Variable Coverage (Often ~50% on DAIC-WOZ)
Coverage varies across participants and items. This depends on: - What symptoms the patient discussed - Whether extracted quotes can be grounded in the transcript - How explicit the symptom mentions were
The Paper's Approach
The paper excludes N/A items from MAE calculation. This is valid because: 1. It matches clinical reality (can't score what wasn't discussed) 2. It focuses accuracy metrics on what the system actually predicted 3. Coverage is reported separately so you know how much was skipped
What This Means for Going Forward
Potential Improvements
- Better Evidence Extraction
- Reduce malformed JSON rates via prompt tightening and/or an explicit repair step
-
Could improve coverage by reducing empty-evidence cases
-
Prompt Engineering
- Adjust how we ask the LLM to extract evidence
- Be more explicit about valid output formats
What the Results Will Tell Us
When you run a reproduction/evaluation, you'll see: - MAE_item: Average error per item (compare to paper's 0.619) - Coverage: Percentage of items with predictions - By-participant breakdown: Which patients were harder to assess
If our MAE is close to 0.619 with reasonable coverage, we've successfully reproduced the paper's methodology.
Summary
In one sentence: The system extracts symptom-related quotes from interviews, optionally retrieves similar examples, predicts 0-3 scores per PHQ-8 item (or N/A if insufficient evidence), and we evaluate accuracy and abstention jointly via coverage-aware metrics (AURC/AUGRC) plus item-level MAE on predicted items.
Known limitation: Item-level PHQ-8 scoring from transcript-only evidence is often underdetermined because PHQ-8 is a 2-week frequency instrument. This is a dataset/task constraint, not just an engineering issue; see docs/clinical/task-validity.md.
Technical Appendix: Paper-Specified Parameters
From the paper (Section 2.4.2 and Appendix D):
LLM Calls Per Participant
| Step | Model | Purpose |
|---|---|---|
| 1. Evidence Extraction | Gemma 3 27B | Find relevant quotes for each PHQ-8 item |
| 2. Scoring | Gemma 3 27B | Predict 0-3 scores using evidence + examples |
Total: 2 LLM calls per participant (plus embedding calls)
Few-Shot Hyperparameters (Paper Appendix D)
| Parameter | Optimal Value | What It Means |
|---|---|---|
| N_example | 2 | Number of similar examples per PHQ-8 item |
| N_chunk | 8 | Lines per transcript chunk |
| Step size | 2 | Sliding window overlap |
| Dimension | 4096 | Embedding vector size |
Maximum reference chunks per participant: 2 examples × 8 items = 16 chunks
How Similar Examples Are Found
- Training transcripts are pre-chunked (8 lines each, sliding by 2)
- Each chunk is pre-embedded using Qwen 3 8B Embedding (4096 dimensions)
- For a new patient:
- Evidence extracted by LLM is embedded
- Cosine similarity finds the 2 most similar training chunks per item
- Those chunks + their ground truth scores become the "few-shot examples"

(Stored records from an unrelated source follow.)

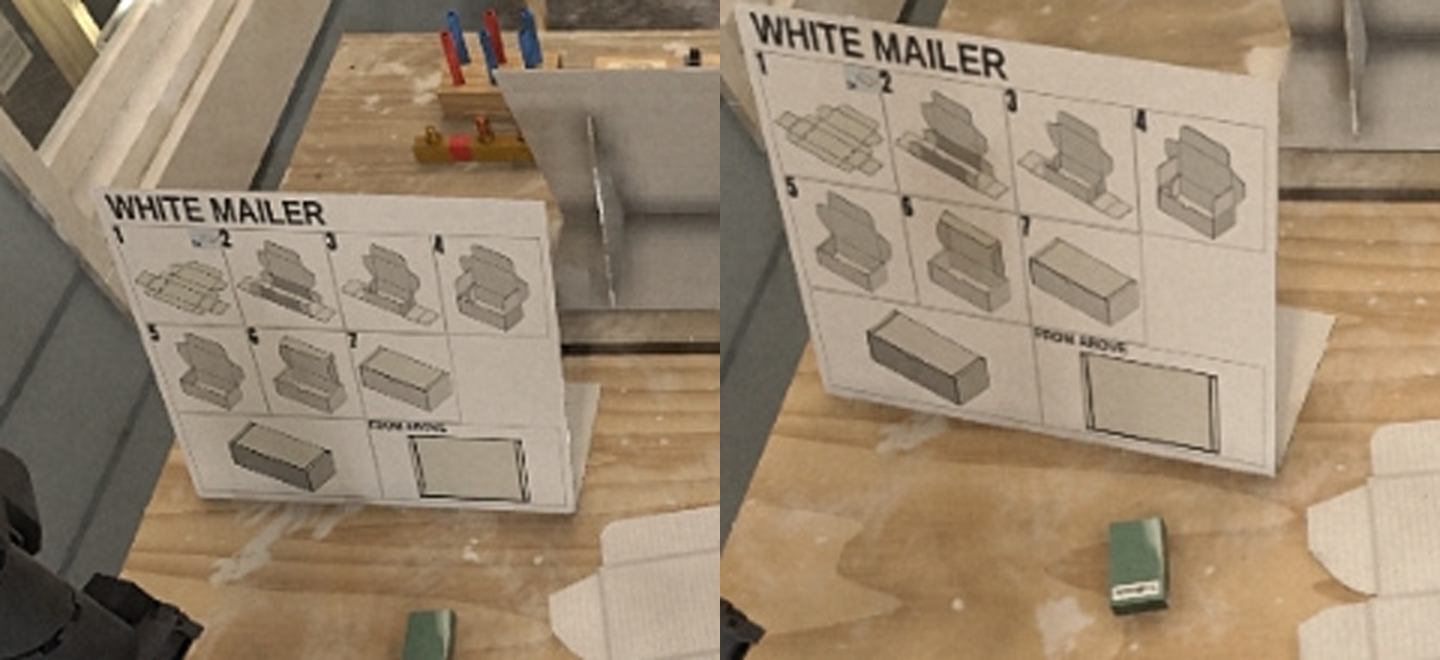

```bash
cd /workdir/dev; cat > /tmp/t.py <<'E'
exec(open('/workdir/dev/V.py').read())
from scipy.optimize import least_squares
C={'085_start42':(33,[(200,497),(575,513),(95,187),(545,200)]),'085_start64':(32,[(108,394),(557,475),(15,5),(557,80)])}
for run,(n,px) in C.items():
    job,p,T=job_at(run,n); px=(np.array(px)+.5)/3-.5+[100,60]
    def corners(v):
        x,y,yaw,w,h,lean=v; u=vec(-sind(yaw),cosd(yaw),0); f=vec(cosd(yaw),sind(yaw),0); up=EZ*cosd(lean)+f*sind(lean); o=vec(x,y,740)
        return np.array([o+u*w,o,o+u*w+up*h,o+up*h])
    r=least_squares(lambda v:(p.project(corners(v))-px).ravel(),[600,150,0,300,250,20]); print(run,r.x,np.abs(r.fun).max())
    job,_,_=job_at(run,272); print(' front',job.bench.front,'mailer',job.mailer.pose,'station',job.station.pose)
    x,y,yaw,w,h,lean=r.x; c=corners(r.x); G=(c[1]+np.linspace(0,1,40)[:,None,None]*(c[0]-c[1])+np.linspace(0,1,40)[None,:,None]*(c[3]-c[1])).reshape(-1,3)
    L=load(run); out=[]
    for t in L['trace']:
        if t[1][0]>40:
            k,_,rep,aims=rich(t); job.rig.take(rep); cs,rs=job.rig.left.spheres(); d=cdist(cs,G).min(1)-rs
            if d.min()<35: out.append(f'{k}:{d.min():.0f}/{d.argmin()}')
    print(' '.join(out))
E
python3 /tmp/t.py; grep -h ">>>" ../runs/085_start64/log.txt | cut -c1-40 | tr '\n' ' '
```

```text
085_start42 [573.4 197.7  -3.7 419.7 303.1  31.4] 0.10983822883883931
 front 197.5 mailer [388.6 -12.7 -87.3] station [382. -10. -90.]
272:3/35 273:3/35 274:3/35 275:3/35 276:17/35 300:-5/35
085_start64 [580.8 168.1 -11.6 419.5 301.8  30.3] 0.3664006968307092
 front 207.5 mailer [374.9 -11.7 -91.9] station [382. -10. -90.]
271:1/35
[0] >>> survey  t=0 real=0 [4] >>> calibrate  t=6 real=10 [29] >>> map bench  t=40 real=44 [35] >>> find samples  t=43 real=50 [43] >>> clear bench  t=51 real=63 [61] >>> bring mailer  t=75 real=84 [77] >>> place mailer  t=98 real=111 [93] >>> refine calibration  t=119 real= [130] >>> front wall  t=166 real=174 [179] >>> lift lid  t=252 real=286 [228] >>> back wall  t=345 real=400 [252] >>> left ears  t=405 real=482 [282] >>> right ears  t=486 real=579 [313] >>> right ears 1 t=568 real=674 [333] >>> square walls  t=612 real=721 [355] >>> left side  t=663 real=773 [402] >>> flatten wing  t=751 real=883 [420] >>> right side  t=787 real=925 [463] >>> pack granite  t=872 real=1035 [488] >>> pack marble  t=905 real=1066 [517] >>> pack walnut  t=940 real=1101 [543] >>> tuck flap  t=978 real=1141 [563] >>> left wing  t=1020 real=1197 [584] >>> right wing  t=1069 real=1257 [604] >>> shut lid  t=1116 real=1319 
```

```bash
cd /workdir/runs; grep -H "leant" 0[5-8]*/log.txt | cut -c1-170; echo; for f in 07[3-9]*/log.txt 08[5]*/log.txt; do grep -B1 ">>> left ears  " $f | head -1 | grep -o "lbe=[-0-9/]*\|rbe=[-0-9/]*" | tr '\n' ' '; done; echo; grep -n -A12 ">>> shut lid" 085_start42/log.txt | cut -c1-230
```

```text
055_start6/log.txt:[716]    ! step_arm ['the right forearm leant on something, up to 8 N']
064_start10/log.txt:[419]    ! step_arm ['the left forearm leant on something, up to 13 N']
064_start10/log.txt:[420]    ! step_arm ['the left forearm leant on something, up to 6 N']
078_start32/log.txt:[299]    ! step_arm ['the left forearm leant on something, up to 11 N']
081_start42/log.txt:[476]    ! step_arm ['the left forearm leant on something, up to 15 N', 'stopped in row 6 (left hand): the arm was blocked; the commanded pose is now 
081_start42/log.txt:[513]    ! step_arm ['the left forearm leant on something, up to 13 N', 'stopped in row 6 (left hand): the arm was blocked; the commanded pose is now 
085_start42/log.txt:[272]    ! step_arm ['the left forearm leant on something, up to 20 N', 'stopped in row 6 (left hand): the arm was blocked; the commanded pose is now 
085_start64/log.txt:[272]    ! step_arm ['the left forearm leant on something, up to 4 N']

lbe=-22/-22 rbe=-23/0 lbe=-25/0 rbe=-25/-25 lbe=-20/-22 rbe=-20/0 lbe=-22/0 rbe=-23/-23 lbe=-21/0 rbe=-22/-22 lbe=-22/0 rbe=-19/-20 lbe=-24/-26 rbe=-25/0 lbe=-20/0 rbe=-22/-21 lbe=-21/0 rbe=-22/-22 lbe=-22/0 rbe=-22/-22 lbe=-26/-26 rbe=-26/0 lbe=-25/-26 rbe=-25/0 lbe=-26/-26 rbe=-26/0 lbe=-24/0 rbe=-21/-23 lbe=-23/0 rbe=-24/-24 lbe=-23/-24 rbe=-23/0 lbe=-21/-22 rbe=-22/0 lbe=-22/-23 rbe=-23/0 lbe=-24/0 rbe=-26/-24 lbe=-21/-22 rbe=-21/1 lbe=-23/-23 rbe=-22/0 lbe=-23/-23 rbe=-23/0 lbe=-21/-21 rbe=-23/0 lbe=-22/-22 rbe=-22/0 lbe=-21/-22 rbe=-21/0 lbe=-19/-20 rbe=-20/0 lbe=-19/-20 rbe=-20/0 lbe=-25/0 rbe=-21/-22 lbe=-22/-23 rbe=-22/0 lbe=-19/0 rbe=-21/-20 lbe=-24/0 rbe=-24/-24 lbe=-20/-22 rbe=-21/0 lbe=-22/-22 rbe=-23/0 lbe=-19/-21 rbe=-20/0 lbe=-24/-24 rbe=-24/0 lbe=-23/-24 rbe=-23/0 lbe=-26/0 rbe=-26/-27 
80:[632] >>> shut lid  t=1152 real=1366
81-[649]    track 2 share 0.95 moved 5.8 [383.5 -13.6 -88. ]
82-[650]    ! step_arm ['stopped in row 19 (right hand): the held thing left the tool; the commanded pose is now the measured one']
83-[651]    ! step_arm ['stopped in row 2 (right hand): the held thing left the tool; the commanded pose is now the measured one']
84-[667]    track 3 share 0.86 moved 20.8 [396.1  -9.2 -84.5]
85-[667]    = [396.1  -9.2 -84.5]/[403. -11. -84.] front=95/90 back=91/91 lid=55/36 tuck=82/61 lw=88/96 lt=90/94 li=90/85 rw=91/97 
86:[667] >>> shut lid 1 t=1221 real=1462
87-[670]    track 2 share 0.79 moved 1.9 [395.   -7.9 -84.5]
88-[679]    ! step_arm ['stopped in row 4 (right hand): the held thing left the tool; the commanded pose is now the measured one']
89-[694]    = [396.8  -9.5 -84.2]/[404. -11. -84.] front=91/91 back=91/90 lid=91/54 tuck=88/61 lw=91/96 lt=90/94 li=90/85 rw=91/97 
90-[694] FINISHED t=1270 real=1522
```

Paper Results (Section 3.2)
| Mode | MAE | Notes |
|---|---|---|
| Zero-shot | 0.796 | No examples, just prompt |
| Few-shot | 0.619 | With 2 similar examples per item |
| Few-shot + MedGemma | 0.505 | Better MAE but fewer predictions |
The paper reports that few-shot reduced MAE by 22% compared to zero-shot; reproduction results may differ depending on model/backend and retrieval configuration.